Люсьен задержался на суше. Его друзья-Одиссеи давно уплыли в дальние страны на заработки, а он все ждал выгодного контракта или говорил, что ждет.

Новые жильцы оказались из тех людей, которые, где бы они ни появились, занимают собой все пространство, и рада им была только Норма – постаревшая, потолстевшая и, видимо, поглупевшая такса.

– Предательница-проститутка, – отворачивался от нее Папочка, а собака мигала, будто извинялась, но терлась толстым боком о ноги выкидывающих жирные обрезки переселенок.

Мать с дочкой громко обсуждали, что в Германии «нельзя себе позволить того, что в гребаной России» и «жить им придется экономно». Сейчас же оставались деньги, вырученные от продажи квартиры, «все благодаря тому, что удалось купить самую маленькую комнатуху для этого идиота», и надо «кушать как можно лучше, потому что кто знает, когда еще удастся».

Шматы красной рыбы и свежего мяса перерабатывались на кухне с утра до вечера так, что казалось: мать с дочкой готовятся к последнему в своей жизни пиру. Как они помещались в шести метрах вдвоем, вернее, втроем с холодильником, было непонятно.

Кроме заботы о желудке, была у них еще одна ежедневная забота – проверка содержимого почтового ящика. Дни шли, а приглашение в Германию все не приходило. Мать с дочкой нервничали, и это, казалось, еще больше распаляет их аппетит.

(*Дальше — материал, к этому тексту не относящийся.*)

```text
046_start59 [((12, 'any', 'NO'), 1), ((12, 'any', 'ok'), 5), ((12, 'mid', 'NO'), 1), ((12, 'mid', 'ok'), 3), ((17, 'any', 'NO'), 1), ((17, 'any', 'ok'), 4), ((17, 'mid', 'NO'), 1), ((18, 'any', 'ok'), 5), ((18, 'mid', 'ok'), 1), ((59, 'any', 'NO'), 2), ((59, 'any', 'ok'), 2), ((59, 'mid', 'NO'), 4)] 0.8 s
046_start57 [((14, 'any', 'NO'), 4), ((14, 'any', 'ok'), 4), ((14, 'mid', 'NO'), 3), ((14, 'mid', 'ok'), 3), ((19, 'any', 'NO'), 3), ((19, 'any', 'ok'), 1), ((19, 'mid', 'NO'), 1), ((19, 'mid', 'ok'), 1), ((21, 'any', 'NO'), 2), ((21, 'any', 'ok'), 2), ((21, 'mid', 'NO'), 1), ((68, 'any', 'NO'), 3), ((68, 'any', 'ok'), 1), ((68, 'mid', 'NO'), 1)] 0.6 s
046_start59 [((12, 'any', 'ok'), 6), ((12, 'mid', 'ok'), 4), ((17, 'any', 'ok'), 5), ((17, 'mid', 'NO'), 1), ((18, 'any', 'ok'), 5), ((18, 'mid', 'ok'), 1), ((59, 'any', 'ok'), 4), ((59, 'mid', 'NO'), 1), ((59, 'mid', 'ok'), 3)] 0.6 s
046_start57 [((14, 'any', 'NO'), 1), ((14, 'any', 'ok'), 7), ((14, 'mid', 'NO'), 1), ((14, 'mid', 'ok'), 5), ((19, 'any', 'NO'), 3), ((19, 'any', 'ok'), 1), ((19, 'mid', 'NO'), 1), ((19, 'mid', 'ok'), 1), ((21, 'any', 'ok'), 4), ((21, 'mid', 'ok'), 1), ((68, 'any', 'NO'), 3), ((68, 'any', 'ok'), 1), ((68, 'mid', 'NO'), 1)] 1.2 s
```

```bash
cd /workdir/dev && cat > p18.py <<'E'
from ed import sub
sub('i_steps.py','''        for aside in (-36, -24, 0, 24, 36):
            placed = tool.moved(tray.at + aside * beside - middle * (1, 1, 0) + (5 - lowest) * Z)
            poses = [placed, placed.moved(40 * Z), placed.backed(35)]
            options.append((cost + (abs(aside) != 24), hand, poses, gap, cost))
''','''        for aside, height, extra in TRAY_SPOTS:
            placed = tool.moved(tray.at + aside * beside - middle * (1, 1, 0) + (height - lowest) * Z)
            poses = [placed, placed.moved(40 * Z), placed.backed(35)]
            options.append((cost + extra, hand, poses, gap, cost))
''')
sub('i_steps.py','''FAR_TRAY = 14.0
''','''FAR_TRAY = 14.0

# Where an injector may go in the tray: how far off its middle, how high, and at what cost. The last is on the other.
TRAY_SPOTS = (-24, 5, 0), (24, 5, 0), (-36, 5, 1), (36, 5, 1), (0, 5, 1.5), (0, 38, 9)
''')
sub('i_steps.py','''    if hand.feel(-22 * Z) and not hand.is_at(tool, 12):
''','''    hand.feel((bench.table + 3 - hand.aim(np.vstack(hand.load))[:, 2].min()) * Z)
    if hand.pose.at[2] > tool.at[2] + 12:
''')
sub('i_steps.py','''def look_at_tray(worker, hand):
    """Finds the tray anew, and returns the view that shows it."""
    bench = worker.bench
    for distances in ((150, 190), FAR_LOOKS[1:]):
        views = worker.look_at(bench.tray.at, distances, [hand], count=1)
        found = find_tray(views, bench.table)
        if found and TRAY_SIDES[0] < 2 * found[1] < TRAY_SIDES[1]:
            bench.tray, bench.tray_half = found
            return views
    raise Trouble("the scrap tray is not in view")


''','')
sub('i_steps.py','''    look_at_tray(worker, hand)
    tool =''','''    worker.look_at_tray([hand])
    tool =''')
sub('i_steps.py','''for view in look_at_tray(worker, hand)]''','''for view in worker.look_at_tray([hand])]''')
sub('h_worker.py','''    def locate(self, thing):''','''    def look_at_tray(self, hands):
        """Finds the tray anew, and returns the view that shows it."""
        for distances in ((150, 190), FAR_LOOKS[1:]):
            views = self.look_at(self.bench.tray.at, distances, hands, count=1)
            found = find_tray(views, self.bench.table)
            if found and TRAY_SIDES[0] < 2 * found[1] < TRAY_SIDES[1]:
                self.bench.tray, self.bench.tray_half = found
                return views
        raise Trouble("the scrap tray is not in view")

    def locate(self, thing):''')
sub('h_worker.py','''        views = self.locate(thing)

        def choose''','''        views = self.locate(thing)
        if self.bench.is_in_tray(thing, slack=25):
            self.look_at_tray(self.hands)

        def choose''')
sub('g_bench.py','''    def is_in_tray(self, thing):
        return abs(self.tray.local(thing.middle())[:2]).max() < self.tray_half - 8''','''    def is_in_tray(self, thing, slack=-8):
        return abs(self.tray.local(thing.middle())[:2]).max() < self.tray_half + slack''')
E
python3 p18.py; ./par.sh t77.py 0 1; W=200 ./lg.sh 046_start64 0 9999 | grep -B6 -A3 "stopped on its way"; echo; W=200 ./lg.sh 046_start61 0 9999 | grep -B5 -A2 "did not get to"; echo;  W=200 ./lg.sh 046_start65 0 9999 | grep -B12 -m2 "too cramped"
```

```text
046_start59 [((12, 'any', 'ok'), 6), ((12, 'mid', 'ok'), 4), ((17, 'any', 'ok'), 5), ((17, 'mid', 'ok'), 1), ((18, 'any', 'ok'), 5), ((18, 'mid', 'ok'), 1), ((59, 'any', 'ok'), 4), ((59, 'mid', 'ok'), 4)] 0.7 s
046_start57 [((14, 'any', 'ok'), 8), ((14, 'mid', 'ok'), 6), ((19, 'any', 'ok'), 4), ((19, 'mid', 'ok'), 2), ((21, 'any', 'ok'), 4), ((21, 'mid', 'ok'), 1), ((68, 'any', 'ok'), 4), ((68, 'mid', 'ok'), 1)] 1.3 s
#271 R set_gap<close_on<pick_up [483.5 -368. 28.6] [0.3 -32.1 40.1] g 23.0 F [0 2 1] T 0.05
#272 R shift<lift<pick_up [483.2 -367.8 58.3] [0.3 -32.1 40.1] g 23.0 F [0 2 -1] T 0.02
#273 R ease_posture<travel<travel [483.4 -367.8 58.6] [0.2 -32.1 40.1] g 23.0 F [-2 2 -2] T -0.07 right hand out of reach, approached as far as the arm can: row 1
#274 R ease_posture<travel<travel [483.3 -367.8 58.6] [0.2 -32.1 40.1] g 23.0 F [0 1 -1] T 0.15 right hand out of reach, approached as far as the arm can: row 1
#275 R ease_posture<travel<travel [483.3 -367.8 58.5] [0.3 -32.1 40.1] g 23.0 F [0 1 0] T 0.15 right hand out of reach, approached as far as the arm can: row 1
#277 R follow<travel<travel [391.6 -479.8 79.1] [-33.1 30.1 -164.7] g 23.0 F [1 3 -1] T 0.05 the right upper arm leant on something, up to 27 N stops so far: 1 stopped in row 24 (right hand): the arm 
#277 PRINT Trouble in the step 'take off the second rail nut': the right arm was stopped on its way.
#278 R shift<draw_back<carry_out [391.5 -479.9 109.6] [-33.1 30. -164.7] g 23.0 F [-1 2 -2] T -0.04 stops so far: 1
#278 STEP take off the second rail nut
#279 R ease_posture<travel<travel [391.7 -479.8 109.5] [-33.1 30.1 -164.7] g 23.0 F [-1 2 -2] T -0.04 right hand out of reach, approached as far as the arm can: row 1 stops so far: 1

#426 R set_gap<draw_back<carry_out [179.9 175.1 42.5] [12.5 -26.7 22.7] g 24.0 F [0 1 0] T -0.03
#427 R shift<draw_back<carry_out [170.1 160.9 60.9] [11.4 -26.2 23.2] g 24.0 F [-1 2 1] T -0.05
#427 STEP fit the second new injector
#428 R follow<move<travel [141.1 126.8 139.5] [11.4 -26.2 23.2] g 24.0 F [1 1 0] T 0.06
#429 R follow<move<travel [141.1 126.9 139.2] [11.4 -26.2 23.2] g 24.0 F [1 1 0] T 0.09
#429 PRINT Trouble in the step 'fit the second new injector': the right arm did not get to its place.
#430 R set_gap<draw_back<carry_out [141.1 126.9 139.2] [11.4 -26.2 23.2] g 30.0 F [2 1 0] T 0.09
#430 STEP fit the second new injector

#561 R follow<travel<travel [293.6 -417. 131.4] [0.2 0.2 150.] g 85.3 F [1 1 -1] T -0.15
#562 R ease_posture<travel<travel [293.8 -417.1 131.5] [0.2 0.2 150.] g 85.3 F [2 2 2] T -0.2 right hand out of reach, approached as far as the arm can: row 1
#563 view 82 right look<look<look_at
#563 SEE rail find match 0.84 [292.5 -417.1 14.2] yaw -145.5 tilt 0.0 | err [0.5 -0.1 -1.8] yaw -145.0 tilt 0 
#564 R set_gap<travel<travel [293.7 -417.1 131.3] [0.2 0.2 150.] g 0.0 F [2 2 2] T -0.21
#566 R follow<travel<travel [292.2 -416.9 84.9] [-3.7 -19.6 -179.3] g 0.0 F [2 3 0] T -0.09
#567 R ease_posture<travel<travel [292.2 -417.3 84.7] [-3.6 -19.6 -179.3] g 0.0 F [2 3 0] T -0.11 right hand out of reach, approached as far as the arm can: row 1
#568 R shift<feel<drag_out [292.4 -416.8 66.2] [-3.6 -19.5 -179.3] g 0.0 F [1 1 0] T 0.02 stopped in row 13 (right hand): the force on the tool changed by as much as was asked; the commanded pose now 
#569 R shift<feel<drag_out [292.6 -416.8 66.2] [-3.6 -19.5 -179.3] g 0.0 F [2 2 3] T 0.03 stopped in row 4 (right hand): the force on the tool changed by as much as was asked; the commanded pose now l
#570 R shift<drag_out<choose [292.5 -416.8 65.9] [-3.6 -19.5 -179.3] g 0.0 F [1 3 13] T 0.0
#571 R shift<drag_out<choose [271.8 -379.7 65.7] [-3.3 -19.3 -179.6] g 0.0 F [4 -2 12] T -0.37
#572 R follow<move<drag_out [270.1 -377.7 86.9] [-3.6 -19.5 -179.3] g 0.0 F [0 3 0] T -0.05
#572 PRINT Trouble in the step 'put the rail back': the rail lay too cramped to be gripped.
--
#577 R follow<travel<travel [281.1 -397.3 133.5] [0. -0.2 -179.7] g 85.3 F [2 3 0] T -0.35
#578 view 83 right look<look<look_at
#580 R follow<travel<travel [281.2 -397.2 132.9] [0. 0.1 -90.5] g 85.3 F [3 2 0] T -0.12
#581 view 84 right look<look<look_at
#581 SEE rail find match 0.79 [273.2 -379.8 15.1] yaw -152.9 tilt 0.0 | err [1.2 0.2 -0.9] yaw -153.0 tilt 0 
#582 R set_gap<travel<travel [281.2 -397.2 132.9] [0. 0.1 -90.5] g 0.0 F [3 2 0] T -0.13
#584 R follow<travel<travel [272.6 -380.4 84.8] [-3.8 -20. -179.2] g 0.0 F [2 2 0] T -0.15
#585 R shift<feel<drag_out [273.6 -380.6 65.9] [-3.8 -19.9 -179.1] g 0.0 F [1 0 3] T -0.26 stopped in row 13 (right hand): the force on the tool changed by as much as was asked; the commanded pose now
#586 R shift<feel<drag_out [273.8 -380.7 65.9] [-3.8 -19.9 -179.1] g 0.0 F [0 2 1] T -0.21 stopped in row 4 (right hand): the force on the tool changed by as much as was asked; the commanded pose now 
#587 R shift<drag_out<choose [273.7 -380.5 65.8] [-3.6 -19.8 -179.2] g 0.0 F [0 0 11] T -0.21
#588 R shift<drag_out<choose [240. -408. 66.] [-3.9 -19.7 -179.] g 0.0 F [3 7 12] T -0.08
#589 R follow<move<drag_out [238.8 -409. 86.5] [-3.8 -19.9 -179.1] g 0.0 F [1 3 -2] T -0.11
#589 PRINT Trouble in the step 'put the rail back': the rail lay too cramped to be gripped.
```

Люсьен, еще не зная жизненных обстоятельств новых соседок, все понял. Его не ввела в заблуждение даже белокурая голубоглазая дочка. На чело оставшегося Одиссея, который, впрочем, уже вряд ли мог называться этим гордым именем даже с большой натяжкой и художественным преувеличением, легла тень.

Доступ на кухню, а стало быть, и в ванну теперь был ограничен. Чтобы помыться, приходилось ловить момент, когда мать в очередной раз отправится к третьему члену семьи – холодильнику, а потом кричать из-за закрытой на крюк двери:

– Я – минуточку!

– Ой, быстрее, – причитала она. – У меня мяско на плите стоит!

Вечером в свои права вступала дочка. Находившись за день по коридору с прижатой к уху трубкой, она усаживалась на кухне и продолжала разговор или часами плескалась в ванной, от чего та грозила рухнуть в арку на этот раз окончательно и бесповоротно.